В обветшавшей бывшей помещичьей усадьбе под Калугой, приспособленной под санаторий, на аллеях снежного парка, где высился над воротами начертанный на кровельном железе плакат "Туберкулез излечим!", я встретил Наташу. И жизнь стала ясной, как весеннее небо, - поступлю на Высшие режиссерские курсы, а Наташу назову женой. Не тут-то было...
После санатория я не мог уйти от беременной, на сносях, Тамары. Перед отъездом на лечение мы договорились, что она сделает аборт, о чем она мне и сообщила в единственном письме. На самом деле в клинике она потеряла сознание, операцию врачи делать не решились, и явился на свет Сережка.
Наташе и мне служила почта. Наконец, я собрался с духом и рассказал ей все. Ответа на последнее письмо я не получил и потерял Наташу. Казалось, навеки.

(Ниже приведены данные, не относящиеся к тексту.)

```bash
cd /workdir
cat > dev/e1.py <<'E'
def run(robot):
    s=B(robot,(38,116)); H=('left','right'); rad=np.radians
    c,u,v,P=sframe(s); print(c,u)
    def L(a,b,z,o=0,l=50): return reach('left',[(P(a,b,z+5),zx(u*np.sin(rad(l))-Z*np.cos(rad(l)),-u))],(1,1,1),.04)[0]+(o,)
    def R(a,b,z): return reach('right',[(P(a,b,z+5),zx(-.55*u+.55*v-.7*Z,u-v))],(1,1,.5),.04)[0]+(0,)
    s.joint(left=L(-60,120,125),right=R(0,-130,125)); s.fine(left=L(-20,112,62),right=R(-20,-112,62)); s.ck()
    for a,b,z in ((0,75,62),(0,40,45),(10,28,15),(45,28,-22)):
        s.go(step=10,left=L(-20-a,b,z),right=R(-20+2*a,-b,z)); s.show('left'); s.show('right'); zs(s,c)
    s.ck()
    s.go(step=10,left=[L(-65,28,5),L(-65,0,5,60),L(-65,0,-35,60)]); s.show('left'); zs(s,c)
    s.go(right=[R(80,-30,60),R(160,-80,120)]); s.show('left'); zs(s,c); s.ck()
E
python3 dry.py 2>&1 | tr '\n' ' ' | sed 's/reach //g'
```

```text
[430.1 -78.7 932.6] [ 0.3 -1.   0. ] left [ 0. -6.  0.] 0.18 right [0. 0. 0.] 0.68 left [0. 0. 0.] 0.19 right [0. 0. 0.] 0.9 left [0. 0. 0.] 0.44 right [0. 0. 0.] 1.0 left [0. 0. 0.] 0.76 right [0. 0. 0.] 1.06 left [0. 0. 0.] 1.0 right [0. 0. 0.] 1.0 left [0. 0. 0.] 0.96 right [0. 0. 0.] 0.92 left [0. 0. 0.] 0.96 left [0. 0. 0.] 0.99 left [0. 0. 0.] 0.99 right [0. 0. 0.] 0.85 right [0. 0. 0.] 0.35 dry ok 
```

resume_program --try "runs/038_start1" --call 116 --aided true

Гайка судьбы затянулась еще на один виток - провалился на Высшие режиссерские. С треском. И поделом. Поделом потому, что возомнил себя великим, с треском потому, что, действительно, чтото крепко надломилось во мне. Тамара нашла письма Наташи, грохнула об пол хрустальную вазу, и я переехал к родителям.
Серой и горькой, как дым, была жизнь. Но неизбежное случится. Обязательно произойдет. Как восход солнца. Разве наша новая встреча с Наташей была случайной? Беда заключалась в том, что Наташе должны были сделать операцию на легком. Проблема заключалась в том, что я стоял на очереди в своем издательстве, и нам с Наташкой надо было успеть жениться до операции, чтобы получить отдельную квартиру. Успели. Всеми правдами и полуправдами. Ради этого ордера я совершил то, что не должен был делать. После операции Наташа уехала долечиваться в Крым, а мне врач сказал, что ей смертельно страшна любая инфекция. В Крыму у нее случился приступ аппендицита, и ее погубили...
- Страшно, - вздохнула в ответ своим мыслям Алена.
- Змей боишься?
- Ой, и змей тоже... Да дело даже вовсе не в змеях... Другого боюсь. Родители остаются одни... И Юлька с Димкой... И твои.
Юля - Аленина дочка, Дима - ее муж, наш зять. Не наш, конечно, Аленин только. Естественная, жизнью запутанная ситуация. Действительно, кого из родных и близких мы покидаем, кого Лена, кого я? За Тамару, мою первую жену, беспокоиться нечего - она в очередной раз замужем, сын мой Сережка - в армии, придет через год только, после смерти Наташи недолго прожила и ее мама Елена Ивановна, Наташин брат Кирилл, бывший мастер спорта, вшил себе "торпеду" от запоя и, кажется, женился. Родители? О них задумываться и, правда, страшно, что о моих, что об Алениных, им за семьдесят. Неизбежное случится, но об этом - молчание и немая молитва: если можно, то попозже, Господи, ты уже взял к себе Наташу... Одиннадцать лет я искал и ждал своего счастья, и когда уже совсем потерял надежду, спаси Бог, нашел Алену. В судьбах наших удивительно много общего: она родилась в Ленинграде, я - в Пушкине, в один и тот же, тридцать восьмой, довоенный, репрессированный год, оба прошли через голод эвакуации и послевоенных лет, одновременно поступили она - в ГИТИС, я - в Технологический, дети наши Аленина Юлька и мой Сережка - одногодки, наши родители - почти ровесники, и отцы наши - тезки, Сергеи.